Stepan Kristoforovich was a hefty fellow who was light on his feet. But his bloodshot face always made him look sickly. He was a polite, pleasant man to share a joke with or trade gossip, but some people misread him. If, for example, he started to pat his shirt down, or to take an interest in the furniture, this was a sign he had lost interest in you, and you'd better clear out. He held a grudge against people who didn't take the hint, and the grudge might last for months, until he got even with them. In general nothing faded in Stepan Kristoforovich's world, which was why he never saw fit to respond to his subordinates' requests or to sort out their disputes.
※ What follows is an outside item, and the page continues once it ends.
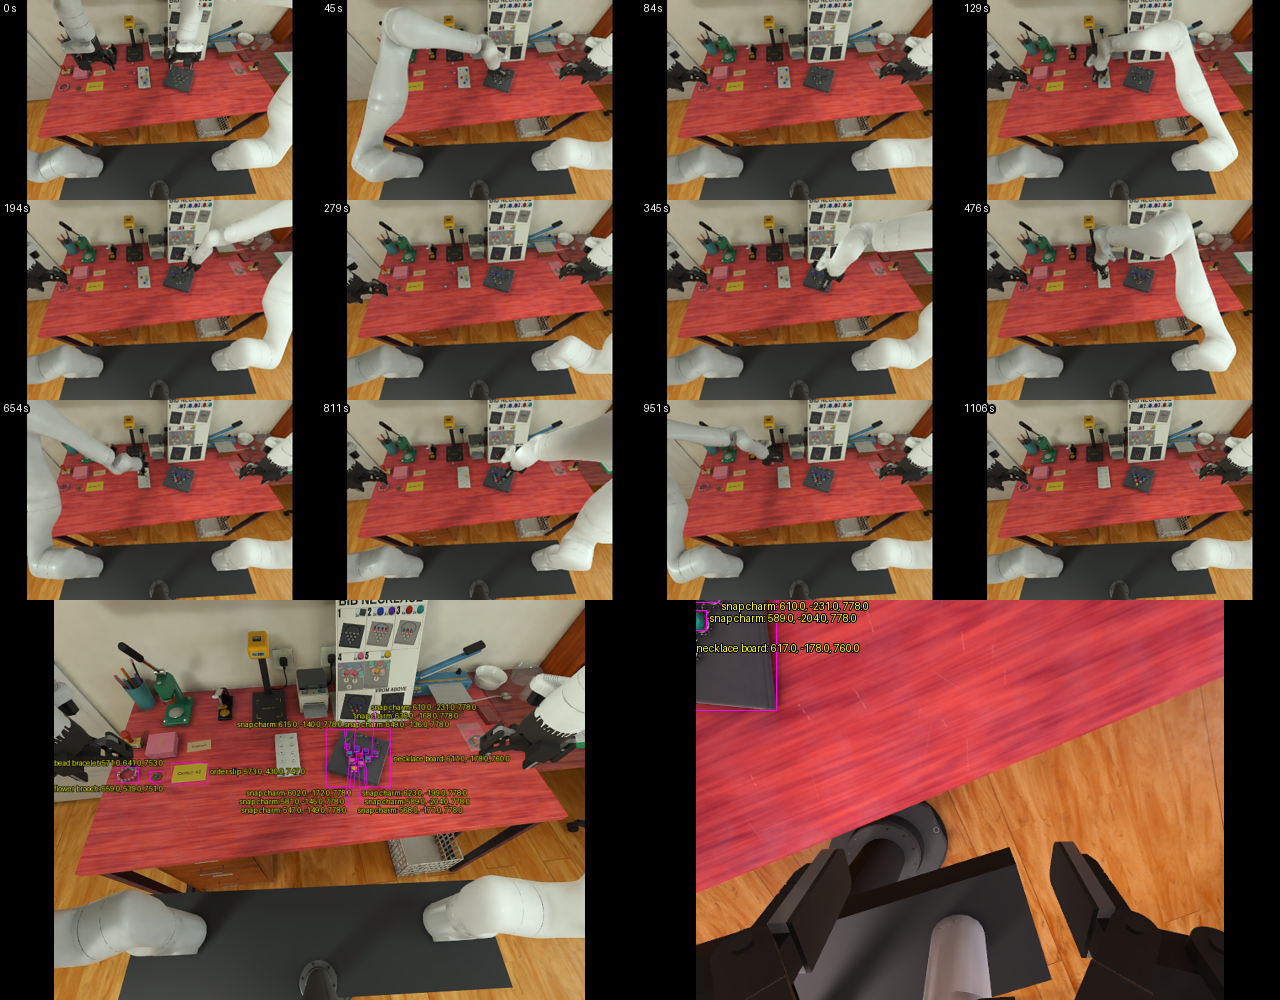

His greatest talent, so he claimed, was putting time to work, to harness the advantages that could be drawn from its passage, to understand how the curve of its usefulness rose, and then fell—and to act only after its advantages had been entirely exhausted. ‘And that, young Comrade Weissberg,' he always said, ‘is something that, unfortunately, cannot be learned. It's the holy trinity: intuition; principles that you never abandon; and friends who would inform on you only at the last.' In the office people said he was loyal to his subordinates, and also one of the most accomplished liars in the history of the
bolshoi dom
; he could talk your mother into swearing she was a virgin.